Just a few streets away, fellow Australian import Jowett Yu is similarly galvanised by the pursuit of excellence at the furiously popular Ho Lee Fook, and after two years of tweaking, is at last "pretty satisfied" with his roast goose. "We've put a lot of work into it and I think it stands up to some of the famous places in Hong Kong," he says. Yu honed his creative, sometimes anarchic, take on Asian cuisine at Sydney's Mr Wong and Ms Gs, and his technical excellence is grounded in classic training and fine dining stints at Tetsuya's and Marque. Add Taiwanese heritage and a Canadian childhood and plonk it all down in Ho Lee Fook's frenetic open kitchen, with waving golden cats on the wall and mah jong tiles on the counter, and the result is probably the closest you'll ever get to defining the soul of Australian cooking. Aussie chefs excel at plunging into a pandemonium of influences and extracting coherent treasures such as Yu's tender, succulent wagyu short ribs with green shallot kimchi, soy glaze and roasted jalapeno puree.
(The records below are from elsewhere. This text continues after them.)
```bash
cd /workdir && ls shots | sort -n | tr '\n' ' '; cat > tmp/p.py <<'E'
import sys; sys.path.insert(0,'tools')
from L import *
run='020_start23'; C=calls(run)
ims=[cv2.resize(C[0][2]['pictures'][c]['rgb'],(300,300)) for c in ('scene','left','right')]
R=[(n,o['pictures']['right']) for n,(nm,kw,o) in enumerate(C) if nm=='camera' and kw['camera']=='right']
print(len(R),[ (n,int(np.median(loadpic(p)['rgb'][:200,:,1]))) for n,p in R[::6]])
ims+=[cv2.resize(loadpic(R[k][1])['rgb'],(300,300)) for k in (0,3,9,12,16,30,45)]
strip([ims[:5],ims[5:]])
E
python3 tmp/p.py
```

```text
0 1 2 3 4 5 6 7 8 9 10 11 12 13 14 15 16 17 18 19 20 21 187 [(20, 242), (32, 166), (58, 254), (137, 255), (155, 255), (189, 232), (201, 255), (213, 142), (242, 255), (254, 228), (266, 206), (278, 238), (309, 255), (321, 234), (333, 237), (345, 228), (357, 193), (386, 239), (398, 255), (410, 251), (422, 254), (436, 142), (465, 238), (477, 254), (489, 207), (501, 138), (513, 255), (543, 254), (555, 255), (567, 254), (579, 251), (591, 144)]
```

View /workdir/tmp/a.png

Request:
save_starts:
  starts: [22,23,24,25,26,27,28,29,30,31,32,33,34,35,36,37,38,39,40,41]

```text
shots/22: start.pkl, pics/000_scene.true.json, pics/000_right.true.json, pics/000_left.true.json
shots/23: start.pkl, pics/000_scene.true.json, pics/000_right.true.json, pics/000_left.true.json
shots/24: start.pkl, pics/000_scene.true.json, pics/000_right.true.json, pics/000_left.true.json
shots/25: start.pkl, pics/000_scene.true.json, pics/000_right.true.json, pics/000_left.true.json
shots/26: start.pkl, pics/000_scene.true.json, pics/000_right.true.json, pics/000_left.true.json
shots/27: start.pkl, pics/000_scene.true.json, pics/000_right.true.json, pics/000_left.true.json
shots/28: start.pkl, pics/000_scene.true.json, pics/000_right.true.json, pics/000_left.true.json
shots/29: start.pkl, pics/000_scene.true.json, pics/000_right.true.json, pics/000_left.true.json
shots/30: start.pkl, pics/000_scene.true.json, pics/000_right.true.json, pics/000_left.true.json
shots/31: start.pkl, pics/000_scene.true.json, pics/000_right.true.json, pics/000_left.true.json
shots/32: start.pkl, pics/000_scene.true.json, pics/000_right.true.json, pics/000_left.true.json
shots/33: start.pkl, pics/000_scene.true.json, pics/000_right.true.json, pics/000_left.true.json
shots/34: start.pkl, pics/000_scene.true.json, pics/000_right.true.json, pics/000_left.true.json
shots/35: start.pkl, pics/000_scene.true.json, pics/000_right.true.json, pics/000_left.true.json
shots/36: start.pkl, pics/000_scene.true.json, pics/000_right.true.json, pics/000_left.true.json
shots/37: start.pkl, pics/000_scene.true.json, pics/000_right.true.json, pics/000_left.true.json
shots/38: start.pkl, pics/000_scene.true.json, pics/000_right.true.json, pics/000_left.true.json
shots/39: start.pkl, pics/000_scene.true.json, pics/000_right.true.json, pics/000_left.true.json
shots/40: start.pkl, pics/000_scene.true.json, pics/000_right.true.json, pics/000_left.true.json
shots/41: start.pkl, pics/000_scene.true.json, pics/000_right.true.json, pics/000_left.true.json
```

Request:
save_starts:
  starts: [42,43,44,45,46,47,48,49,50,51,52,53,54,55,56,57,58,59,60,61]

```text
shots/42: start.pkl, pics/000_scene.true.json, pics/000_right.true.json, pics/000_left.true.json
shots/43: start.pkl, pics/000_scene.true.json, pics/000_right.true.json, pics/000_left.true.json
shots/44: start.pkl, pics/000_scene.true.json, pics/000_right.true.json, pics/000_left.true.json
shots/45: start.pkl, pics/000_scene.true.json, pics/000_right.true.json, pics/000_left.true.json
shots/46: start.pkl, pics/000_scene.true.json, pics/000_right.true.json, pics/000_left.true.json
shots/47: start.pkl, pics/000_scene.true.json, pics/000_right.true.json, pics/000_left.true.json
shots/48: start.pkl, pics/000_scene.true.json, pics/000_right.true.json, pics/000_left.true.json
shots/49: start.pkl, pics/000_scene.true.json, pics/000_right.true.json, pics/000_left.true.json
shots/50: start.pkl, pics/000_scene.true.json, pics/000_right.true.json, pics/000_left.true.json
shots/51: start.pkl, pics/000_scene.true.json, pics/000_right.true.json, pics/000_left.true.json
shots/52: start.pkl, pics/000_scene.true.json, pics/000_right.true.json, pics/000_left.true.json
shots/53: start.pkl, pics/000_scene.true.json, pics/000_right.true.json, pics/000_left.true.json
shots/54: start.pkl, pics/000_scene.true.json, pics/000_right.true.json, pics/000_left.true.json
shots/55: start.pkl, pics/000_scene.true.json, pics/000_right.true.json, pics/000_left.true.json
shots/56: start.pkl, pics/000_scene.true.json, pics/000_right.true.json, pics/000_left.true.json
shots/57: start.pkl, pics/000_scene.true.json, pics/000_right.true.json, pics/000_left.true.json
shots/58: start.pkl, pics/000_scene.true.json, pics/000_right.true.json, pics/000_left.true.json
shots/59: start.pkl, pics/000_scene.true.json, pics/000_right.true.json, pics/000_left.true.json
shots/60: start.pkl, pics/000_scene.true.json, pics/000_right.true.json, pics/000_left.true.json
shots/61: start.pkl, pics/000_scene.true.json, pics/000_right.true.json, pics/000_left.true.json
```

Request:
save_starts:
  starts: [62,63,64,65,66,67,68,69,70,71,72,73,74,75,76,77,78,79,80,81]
Scampi alla Scampi at Carbone Restaurant, Hong Kong.

Scampi alla Scampi at Carbone Restaurant, Hong Kong.Credit: Noah Fecks

Resume your expedition at the nearby LKF Tower, where another young and talented Aussie, Michael Fox, is applying skills gleaned in stints at Melbourne's Vue de Monde and Cecconi's Cantina to Italian food.

Like Harrison, Fox is winning acclaim with a cuisine that is neither his nor Hong Kong's: theatrical, old-school table service and Frank Sinatra tunes transport you once again from downtown Hong Kong, this time into the world of mid-20th century, NYC "red sauce" Italian.

It's a lost world of generous, expansive dining restored to life in juicy meatballs smothered with tomato sauce and basil, and the top selling dish from Carbone's NYC mothership (Hong Kong is the first outpost): spicy vodka rigatoni. By the time the dessert trolley arrives at your table, you've been eased into genteel gluttony and somehow squeeze in cake by the slice and justify the banana because it's flambeed right there in front of you and where do you even see that these days?

Melbourne chef Michael Fox is head chef at Carbone in Central, Hong Kong.

Melbourne chef Michael Fox is head chef at Carbone in Central, Hong Kong.Credit: Callagan Walsh

Fox lives here in SoHo and loves its jumble of contrasts. "You can see a Ferrari next to an old lady collecting cardboard boxes for cash; an opulent restaurant where money's no object beside an old guy with a little stall. But somehow it all exists in harmony."

Fox, Harrison and Yu all say they believe Australian chefs thrive on this chaotic mish-mash. They also feel at the centre of things here. "Hong Kong is a fascinating crossroad of cultures, people, and ideas from everywhere," says Yu. "Being a major economic centre and transit point it opens more opportunities. Australia has amazing produce and climate but geographically it's a destination in itself, and that can present challenges."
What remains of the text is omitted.